16. Um problema chamado pais

🦋 CALLIE

Meu pai é um cara razoável na maioria das vezes. Trabalhava muito, odiava lamentação e tinha um senso de humor bem peculiar. Nós dividíamos a vida da nossa maneira desde que havia largado a vida de Kook para morar com ele, um relacionamento sólido como pedra apesar de peculiar. Sem conversas muito profundas, muitas horas de silêncio, vários comentários sobre o cotidiano. E era perfeito assim, eu e papai nos completávamos como a canção mais bonita de amor.

Ele fazia mais o estilo que respeitava minhas escolhas. "Não beba fora de casa Callie, aqui você pelo menos está segura" e então eu trazia todo o pessoal e alguém sempre acabava vomitando na sala. "Acho que não deveria fumar maconha mas já que você insiste pelo menos use um cinzeiro" e então ele trouxe um cinzeiro em formato de flor. Minhas escolhas eram unicamente minhas e papai gostava sim de dar opinião mas nunca de impor sua vontade.

Minha preocupação era unicamente como juntar sua sinceridade com o temperamento um tanto... Intenso do Rafe. Coloco meu cabelo atrás da orelha e amarro as costas do vestido. Era azul e justo, com as costas expostas. Rafe sai do banheiro espalhando seu cheiro por todo o quarto.

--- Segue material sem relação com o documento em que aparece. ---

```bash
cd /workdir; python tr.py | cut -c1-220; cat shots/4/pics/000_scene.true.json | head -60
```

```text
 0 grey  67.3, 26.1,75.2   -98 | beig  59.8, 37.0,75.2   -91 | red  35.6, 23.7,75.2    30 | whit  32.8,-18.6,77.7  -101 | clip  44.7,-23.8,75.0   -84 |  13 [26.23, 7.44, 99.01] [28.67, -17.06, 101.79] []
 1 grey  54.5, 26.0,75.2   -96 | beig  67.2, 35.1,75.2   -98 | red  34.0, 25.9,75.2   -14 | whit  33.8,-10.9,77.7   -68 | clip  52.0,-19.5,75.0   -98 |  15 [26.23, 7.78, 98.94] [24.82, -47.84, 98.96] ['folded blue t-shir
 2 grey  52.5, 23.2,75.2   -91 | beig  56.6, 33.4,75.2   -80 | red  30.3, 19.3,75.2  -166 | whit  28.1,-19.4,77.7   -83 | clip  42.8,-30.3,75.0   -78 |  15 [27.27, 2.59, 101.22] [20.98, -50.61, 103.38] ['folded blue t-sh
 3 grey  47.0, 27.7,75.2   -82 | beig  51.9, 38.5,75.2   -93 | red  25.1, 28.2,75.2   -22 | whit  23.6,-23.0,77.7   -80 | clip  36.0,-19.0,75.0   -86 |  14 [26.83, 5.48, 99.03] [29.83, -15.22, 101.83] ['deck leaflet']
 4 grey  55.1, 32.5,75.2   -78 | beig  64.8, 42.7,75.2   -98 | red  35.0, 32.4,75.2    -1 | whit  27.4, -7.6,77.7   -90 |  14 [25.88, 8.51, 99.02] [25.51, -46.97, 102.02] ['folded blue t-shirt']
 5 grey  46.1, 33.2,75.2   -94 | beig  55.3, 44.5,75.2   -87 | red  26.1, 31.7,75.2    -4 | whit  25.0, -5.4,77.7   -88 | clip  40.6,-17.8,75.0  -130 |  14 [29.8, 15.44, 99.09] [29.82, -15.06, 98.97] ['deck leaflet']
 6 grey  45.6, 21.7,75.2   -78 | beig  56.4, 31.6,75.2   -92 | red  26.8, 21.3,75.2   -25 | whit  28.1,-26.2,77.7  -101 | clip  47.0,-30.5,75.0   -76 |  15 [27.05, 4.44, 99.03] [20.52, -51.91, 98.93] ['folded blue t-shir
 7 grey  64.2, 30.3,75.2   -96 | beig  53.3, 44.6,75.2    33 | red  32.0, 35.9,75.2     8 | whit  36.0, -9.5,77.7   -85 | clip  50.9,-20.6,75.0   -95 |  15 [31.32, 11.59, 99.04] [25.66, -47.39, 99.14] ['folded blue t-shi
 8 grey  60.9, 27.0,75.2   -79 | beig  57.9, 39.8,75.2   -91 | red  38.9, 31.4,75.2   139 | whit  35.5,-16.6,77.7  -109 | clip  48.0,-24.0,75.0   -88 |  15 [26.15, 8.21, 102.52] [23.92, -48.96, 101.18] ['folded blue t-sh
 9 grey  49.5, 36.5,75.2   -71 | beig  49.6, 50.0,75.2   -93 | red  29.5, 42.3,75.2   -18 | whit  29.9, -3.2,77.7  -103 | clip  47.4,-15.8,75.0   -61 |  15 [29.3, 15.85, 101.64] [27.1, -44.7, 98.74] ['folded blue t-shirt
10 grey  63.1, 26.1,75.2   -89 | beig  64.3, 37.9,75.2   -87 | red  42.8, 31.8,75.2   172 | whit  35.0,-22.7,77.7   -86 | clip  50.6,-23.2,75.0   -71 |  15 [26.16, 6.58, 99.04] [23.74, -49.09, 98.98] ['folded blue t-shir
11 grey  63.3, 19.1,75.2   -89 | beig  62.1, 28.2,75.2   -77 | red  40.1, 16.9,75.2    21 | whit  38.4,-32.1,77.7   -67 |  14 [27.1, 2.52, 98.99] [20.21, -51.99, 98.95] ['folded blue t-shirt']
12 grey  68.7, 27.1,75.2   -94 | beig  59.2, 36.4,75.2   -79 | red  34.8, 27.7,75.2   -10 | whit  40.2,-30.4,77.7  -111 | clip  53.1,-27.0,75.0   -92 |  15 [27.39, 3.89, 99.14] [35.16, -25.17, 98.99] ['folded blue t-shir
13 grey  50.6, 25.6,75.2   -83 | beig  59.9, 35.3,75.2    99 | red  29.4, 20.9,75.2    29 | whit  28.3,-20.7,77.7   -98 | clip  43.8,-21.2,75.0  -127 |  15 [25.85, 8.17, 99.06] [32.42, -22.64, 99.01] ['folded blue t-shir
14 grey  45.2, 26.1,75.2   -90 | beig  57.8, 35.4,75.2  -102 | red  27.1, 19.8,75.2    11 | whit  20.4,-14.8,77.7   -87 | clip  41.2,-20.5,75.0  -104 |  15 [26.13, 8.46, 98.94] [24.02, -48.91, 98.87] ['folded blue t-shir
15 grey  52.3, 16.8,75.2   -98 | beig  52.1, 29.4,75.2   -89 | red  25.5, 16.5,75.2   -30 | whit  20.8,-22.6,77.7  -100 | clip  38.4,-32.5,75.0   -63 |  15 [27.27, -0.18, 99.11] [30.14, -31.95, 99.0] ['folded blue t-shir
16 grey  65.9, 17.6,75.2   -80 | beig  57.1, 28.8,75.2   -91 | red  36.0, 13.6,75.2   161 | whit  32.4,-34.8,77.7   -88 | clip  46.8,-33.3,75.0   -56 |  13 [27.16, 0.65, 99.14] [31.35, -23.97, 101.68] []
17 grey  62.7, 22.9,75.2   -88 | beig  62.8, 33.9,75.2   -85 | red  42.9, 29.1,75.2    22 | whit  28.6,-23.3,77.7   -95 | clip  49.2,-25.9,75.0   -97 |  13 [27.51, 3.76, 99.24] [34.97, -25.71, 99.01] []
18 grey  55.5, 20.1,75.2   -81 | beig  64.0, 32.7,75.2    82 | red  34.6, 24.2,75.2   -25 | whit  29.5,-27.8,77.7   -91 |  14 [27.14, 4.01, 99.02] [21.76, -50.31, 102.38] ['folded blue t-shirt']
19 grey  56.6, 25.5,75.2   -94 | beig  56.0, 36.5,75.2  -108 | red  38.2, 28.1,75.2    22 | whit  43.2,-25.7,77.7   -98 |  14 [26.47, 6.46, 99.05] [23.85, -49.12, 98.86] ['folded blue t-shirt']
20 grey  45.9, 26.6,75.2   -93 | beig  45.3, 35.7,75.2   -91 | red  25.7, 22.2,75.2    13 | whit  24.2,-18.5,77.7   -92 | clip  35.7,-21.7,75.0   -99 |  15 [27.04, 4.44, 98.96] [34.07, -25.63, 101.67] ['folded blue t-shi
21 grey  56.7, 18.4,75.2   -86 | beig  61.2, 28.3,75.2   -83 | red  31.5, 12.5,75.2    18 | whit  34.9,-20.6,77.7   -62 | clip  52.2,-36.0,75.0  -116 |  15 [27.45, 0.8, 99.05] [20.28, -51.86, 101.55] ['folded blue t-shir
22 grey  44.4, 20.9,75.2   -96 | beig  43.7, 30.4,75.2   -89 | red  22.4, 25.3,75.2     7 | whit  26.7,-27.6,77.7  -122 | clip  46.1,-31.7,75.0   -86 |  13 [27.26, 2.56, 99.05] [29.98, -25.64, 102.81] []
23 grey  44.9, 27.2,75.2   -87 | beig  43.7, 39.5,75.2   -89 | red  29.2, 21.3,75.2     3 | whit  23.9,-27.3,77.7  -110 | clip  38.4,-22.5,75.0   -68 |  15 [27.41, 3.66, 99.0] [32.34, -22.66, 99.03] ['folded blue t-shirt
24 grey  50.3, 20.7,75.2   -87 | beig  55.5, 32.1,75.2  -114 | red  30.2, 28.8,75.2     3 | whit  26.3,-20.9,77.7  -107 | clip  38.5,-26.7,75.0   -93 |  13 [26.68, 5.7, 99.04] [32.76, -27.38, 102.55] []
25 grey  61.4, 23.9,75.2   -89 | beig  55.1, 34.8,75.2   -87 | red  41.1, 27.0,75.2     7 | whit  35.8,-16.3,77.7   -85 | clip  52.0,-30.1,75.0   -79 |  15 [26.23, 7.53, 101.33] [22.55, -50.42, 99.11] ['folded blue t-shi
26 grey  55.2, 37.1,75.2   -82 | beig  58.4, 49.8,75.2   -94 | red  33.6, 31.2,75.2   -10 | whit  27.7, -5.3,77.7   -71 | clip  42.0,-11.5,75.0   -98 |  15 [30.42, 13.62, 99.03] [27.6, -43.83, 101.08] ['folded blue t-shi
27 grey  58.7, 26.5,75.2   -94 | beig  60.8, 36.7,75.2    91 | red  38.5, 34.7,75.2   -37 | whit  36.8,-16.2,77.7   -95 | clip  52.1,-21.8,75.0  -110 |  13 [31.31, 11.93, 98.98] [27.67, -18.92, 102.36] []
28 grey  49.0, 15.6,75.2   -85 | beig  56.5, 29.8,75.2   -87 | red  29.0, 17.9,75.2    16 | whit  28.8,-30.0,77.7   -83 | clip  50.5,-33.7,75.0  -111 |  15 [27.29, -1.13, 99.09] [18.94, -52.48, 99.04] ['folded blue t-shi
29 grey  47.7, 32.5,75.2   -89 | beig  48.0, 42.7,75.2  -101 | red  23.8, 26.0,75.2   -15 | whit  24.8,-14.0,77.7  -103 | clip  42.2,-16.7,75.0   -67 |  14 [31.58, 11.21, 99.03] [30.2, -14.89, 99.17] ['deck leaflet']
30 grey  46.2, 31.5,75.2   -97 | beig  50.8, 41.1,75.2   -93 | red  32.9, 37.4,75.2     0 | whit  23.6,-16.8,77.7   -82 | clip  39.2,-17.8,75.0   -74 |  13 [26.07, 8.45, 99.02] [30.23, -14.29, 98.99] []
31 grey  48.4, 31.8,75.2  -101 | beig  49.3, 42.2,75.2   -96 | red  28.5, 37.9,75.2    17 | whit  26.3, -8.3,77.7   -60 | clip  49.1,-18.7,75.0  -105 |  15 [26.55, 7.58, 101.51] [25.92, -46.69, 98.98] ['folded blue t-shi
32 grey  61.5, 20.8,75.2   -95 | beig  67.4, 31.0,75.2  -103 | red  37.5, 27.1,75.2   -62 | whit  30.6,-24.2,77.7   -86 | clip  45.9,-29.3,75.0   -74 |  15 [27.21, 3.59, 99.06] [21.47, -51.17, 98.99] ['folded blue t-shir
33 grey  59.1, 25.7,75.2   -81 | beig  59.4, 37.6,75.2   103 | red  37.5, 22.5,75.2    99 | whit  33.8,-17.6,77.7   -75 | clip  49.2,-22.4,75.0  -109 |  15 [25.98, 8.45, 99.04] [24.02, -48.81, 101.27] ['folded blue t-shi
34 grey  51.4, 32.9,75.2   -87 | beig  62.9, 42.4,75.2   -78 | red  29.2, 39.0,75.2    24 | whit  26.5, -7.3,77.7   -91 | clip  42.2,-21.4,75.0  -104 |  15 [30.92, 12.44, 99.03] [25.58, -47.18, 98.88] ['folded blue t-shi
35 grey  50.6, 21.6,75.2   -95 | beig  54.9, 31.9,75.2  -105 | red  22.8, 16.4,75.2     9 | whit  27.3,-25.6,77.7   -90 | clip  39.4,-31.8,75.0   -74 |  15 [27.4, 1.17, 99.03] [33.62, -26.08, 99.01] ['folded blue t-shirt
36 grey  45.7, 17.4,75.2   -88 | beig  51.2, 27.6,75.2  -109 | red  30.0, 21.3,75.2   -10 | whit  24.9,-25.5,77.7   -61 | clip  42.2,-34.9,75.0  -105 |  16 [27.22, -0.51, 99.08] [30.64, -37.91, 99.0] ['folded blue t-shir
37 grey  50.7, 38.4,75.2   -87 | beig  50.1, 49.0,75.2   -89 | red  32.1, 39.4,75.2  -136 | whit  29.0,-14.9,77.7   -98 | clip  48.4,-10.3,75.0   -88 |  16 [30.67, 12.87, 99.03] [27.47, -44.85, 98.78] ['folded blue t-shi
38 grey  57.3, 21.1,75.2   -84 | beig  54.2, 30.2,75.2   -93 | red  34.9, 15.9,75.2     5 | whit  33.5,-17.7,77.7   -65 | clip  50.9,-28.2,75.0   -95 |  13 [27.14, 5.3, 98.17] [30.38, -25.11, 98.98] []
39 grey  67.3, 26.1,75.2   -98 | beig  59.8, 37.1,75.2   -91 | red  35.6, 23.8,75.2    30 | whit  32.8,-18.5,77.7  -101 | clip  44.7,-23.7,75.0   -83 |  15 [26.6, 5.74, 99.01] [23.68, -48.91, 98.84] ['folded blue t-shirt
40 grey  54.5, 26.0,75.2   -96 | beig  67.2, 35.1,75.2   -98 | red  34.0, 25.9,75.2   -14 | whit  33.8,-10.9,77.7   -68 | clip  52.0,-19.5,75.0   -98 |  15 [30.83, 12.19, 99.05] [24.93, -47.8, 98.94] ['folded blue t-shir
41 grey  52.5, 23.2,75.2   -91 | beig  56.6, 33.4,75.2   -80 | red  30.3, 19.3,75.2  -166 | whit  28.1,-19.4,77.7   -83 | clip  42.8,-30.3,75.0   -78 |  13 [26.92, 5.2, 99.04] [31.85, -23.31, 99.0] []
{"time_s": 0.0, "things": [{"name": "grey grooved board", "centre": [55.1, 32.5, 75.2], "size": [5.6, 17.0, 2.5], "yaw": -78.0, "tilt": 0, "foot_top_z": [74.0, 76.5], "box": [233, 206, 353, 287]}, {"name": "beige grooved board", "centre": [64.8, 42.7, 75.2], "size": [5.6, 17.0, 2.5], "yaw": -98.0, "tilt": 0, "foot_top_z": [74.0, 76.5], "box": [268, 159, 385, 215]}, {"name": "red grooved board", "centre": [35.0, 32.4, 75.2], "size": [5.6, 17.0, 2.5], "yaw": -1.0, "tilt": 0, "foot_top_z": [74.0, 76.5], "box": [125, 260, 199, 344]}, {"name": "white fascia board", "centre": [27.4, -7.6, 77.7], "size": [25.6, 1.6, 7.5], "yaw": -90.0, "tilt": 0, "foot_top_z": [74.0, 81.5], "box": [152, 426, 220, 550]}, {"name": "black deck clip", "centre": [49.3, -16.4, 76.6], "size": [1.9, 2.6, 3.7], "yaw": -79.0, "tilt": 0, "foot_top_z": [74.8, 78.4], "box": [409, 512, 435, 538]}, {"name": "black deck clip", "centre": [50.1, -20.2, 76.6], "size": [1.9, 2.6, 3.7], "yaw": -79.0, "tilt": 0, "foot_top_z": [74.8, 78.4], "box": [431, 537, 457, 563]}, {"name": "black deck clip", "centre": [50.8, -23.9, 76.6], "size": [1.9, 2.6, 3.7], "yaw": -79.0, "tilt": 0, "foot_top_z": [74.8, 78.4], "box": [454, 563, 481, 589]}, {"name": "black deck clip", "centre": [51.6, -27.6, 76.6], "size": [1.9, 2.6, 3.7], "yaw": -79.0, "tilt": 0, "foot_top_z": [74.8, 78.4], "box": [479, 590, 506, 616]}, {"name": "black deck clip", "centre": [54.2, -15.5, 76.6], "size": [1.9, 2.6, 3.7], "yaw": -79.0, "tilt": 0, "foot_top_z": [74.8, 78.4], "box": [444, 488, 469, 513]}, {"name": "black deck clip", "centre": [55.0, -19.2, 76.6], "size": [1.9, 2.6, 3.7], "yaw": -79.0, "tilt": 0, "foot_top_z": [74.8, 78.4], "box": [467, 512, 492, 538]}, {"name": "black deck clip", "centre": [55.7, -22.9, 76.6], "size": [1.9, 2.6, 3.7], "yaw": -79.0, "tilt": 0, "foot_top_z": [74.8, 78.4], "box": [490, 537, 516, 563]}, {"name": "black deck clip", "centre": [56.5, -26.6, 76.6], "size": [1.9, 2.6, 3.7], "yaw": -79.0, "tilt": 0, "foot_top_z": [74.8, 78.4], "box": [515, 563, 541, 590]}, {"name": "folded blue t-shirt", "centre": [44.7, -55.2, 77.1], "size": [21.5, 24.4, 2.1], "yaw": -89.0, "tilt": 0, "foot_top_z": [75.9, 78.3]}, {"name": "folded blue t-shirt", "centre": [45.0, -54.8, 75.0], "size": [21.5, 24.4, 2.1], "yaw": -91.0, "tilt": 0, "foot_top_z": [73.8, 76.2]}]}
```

— Então... Como eu estou? — pergunta, dando uma voltinha.

Isso me faz sorrir e automaticamente coloco minhas mãos no colarinho de sua camisa. Rafe é rápido em me envolver pela cintura.

— Delicioso. Tão engomadinho que estou com vontade de te jogar na cama e te amassar um pouco.

Sua risada me faz sorrir e seus dedos quentes em minhas costas nuas me dão a sensação de estar acolhida. Eu amava esses momentos.

— Não pode oferecer esse tipo de tentação logo antes de eu conhecer o seu pai — pede, beijando meu pescoço exposto. — Meu pau vai ficar duro e ele vai perceber.

Esse pensamento me faz sorrir.

— Okay, me desculpe — digo, me afastando de volta pro espelho. — Pense em outra coisa, sei lá, polvos.

— Polvos?

— Eles são moles e nojentos — explico mas Rafe ainda parecia avesso com a ideia. — Olha, eu estou tentando te ajudar.

Rafe se senta na cama e então corre os olhos por todo meu corpo. Ele morde o lábio inferior.

— Então não devia ter botado um vestido tão justo.

Confesso que estava começando a sentir calor.

— Eu vou ficar longe de você — garanto, parando de olhar pra ele através de seu reflexo.

Eu devia ficar longe dele pelo seu bem e principalmente pelo meu. Meu pai farejava fogo adolescente como um cão treinado. Uma vez emprestei minha cama pro JJ usar com uma garota e bem... O meu pai apareceu, é claro.

— Eu sinto seu cheiro mesmo se você estiver do outro lado da sala — murmura, me provocando.

Me viro pra ele com um olhar misericordioso.

— Rafe...

Rafe suspira e se deita na cama, deixando seus pés apoiados no chão.

— Só estou enchendo o seu saco. Isso nunca me aconteceu antes e... Acho que estou nervoso.

Sua preocupação me faz sorrir e me aproximo dele com cuidado para não acabarmos nus nessa cama.

— Você acha? Não parou quieto desde quando chegou.

— Será que ele vai gostar do vinho e dos chocolates? — pergunta, seus olhos azuis pareciam escuros e um tanto preocupados.

Eu também estava mas não queria demonstrar nada disso. Pelo o que minha mãe havia falado Rafe não lida bem com rejeição e meu pai podia ser bem difícil quando quer, é simplesmente o jeito dele. Sempre foi assim.

— Claro que vai — garanto, me sentando.

Ele ergue o tronco pra ficar ao meu lado.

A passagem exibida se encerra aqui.